The next morning was a strange one. The sky to the west was roiling, churning with dark clouds that seemed to collide with one another, separate, and then collide again. There was no lightning and no actual wind in Gila Bend—nothing but a mild breeze.
We stood in front of the office gawking at the sky.
“Well,” Lucas said, “it can’t be a blizzard—it ain’t movin’ at all. There’s never been no blizzard that didn’t move about some.”
“It ain’t a twister, at least,” Don said.
“I don’t know what it is. And as long as it stays right out there, I don’t much care,” I said.
All through the day the mass of dark clouds continued their battle with one another, not moving closer to us or farther away. The breeze hadn’t freshened in the least, the temperature remained too damned hot, and no sounds of distant thunder reached us.
I couldn’t help recalling the old fellow’s words: It’s comin’, I tell ya. I already got my safety rope strung.…
None of the stray dogs in town seemed to be concerned about the sky; they went about their daily business of hanging out behind the butcher shop and the restaurant, waiting for scraps.
Our horses were no more or no less content than they ever were, and the business in Gila Bend continued as normal, although those on horseback and pedestrians alike constantly found their eyes scanning the sky.
The next day was a copy of the one before. But those clouds weren’t something one could get acclimated to—they kinda lurked in the sky silently, like a cat stalking a mouse.
On the third day, my nerves were raw and my neck a tad sore from constant looking at the sky. “I’ve had enough of this shit,” I told my deputies. “I’m gonna ride out there a bit closer and see what’s going on.”
“Might better wait it out,” Don said.
“I’ve been waiting it out for two full days, and not a damned thing has happened. I’m purely sick of waiting it out.”
I fetched my horse out of the shelter, saddled him up, and rode out of Gila Bend.
It’s difficult to gauge distances in miles when the terrain is so vast and unchanging, but I figured I’d ridden eight, maybe ten miles. We cut a little stream and we both drank and I lit a cheroot.
The strange thing was that I didn’t appear to be getting any closer to those damned clouds. The temperature may have dropped very slightly, but then again, maybe it hadn’t. The whispering little breeze in town seemed to have followed me.
I have to say that nothing like this had ever happened to me before or since. I was riding along, relaxed in the saddle, giving some thought to lighting a cheroot, when I heard a train coming—a train that was very close to me. But there were no railroad tracks around. Before I could find the logic in that, the storm descended on me in all its howling, wretched, screaming power.
It was like a theater curtain of pure white suddenly dropped down on all sides of me and my horse—but these curtains allowed the wind and snow to lash at us, scaring hell out of my horse—and me, too, I guess. My horse spun and reared a couple of times, but I kept him under control. The thing is, his spin disoriented me; I couldn’t tell up from down, much less the four directions. Absolutely nothing was visible except a blinding barrage of white. My Stetson was snapped off my head and then gone.
I didn’t really notice the cold at first, probably because I was too confused and frightened by this monster that’d attacked me. I’d been riding in denim pants, a work shirt, a leather vest, and boots—hardly winter wear.
My horse danced under me wanting a command, a direction from me, but I had none to give.

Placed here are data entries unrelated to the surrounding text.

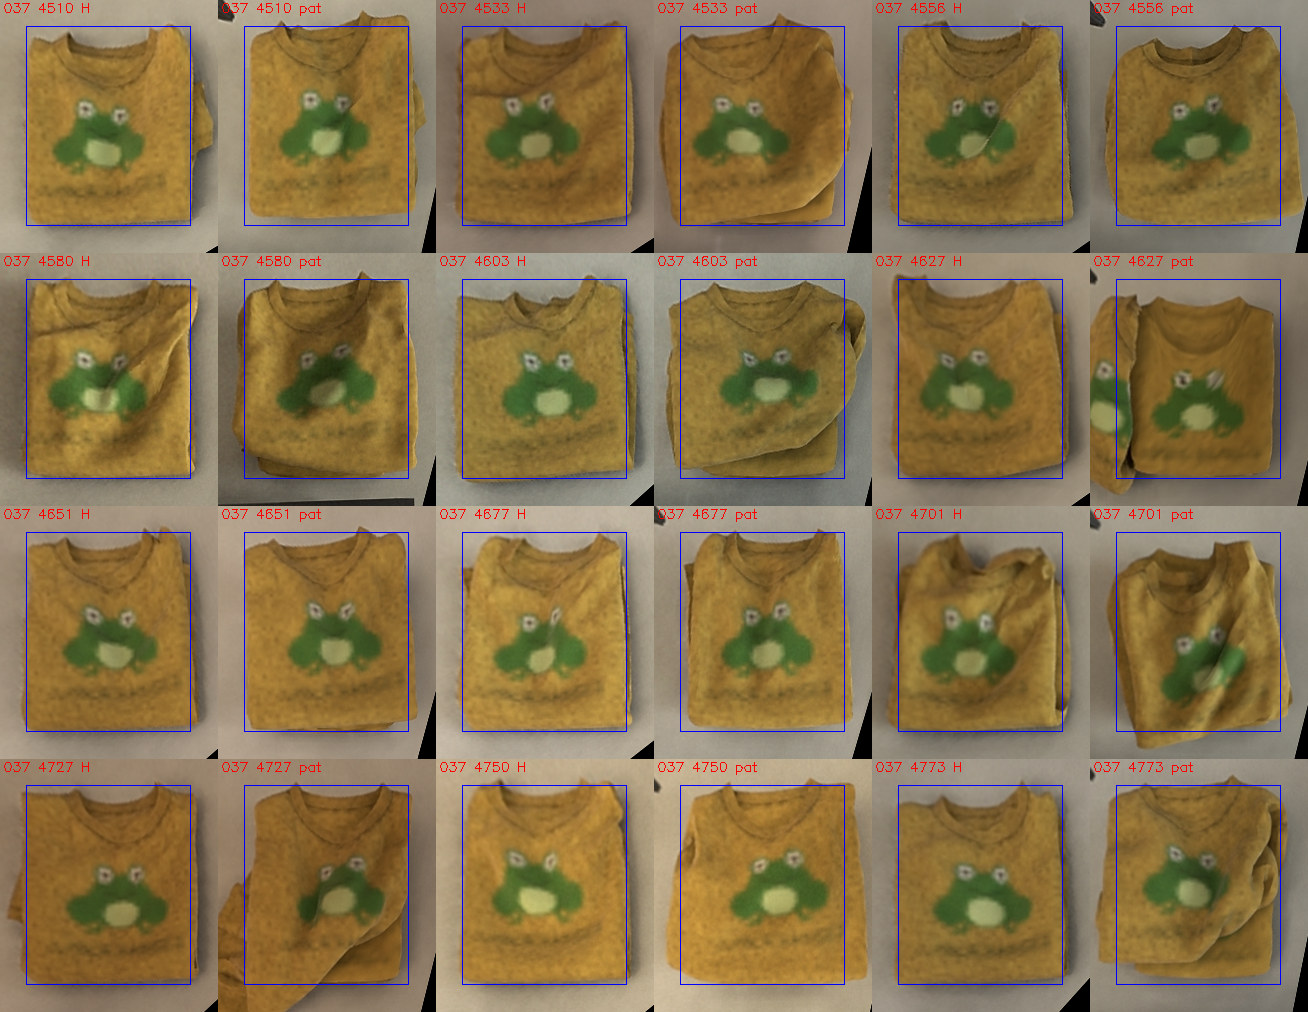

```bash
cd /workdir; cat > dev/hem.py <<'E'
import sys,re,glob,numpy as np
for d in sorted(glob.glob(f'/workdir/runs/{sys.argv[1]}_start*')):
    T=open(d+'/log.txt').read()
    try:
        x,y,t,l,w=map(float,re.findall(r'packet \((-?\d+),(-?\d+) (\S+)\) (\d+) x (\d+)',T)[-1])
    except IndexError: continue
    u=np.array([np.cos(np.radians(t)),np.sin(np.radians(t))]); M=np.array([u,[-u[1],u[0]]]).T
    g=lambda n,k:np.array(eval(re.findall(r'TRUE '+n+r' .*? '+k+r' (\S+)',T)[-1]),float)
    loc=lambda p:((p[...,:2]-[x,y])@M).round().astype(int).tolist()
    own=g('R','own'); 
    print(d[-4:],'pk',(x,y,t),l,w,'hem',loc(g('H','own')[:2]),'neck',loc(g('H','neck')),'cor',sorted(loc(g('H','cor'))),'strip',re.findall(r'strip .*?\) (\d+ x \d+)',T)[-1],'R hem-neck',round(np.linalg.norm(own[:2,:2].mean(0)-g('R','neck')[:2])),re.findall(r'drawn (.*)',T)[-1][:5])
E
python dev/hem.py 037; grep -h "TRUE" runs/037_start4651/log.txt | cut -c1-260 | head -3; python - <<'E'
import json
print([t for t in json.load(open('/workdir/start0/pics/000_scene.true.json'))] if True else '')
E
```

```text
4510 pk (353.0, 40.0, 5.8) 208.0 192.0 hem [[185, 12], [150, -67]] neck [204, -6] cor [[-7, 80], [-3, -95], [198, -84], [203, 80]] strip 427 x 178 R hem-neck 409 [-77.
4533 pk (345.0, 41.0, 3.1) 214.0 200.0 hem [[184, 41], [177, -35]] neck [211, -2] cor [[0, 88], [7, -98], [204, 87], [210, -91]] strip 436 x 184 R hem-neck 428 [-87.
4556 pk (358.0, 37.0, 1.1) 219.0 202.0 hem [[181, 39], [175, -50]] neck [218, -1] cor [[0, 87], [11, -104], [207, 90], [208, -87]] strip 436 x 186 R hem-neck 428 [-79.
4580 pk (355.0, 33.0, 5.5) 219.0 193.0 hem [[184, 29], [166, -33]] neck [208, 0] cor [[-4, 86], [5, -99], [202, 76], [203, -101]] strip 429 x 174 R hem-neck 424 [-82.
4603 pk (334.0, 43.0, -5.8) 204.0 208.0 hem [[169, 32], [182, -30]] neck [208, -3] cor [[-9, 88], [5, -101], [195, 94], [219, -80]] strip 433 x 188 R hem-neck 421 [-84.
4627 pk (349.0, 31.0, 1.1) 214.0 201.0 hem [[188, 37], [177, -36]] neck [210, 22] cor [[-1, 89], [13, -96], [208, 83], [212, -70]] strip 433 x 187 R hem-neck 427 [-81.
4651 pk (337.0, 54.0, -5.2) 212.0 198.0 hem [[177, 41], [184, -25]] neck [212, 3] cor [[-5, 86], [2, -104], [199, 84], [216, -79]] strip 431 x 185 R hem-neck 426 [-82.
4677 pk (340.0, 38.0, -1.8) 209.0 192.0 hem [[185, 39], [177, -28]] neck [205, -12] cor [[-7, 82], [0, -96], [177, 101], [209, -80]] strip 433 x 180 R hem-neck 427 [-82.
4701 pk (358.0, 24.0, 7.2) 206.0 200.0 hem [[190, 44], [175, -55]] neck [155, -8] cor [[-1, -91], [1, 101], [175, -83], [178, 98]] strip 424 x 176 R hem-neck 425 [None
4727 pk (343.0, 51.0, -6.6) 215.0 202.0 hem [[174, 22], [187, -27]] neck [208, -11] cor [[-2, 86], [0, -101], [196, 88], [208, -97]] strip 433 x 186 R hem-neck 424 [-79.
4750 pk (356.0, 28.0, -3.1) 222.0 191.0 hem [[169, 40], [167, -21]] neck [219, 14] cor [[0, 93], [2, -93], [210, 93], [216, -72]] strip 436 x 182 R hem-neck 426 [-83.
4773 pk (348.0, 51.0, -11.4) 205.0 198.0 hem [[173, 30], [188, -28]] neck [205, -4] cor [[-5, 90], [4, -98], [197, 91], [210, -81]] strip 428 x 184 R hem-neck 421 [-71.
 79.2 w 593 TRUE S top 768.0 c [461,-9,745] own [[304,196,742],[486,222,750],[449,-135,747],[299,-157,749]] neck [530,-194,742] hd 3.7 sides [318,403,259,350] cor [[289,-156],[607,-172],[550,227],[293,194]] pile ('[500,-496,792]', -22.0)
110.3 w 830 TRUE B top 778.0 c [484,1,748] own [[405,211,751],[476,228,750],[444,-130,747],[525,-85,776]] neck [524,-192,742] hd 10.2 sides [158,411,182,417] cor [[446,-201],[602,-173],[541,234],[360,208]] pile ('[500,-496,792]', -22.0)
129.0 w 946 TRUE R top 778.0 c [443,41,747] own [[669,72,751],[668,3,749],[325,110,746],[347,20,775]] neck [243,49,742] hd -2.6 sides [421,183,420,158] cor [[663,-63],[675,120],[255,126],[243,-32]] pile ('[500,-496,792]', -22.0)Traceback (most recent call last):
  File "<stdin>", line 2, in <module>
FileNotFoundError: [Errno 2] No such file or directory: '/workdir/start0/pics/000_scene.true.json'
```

The snow wasn’t in flake form—it was more like tiny ice pellets that stung bare flesh and through my shirt. I think I mentioned quite a bit earlier that I had absolutely no skill or feel for directions. That’s much of the reason I ended up in Gila Bend. Then, my lack was an inconvenience; now it was a matter of life and death.
I couldn’t see the sun. I had no way to choose the direction to Gila Bend. I knew there were stone outcroppings somewhere ahead, but I didn’t know in which direction.
I’d experienced fear before. Waiting to be hanged is a constant fear that permeates every thought, every move, every breath. I’d been trapped in a bank once, surrounded by half a town of men with rifles, pistols, and shotguns. I fell into an empty well as a kid. I’ve faced gunmen who just might be a tiny bit better than me.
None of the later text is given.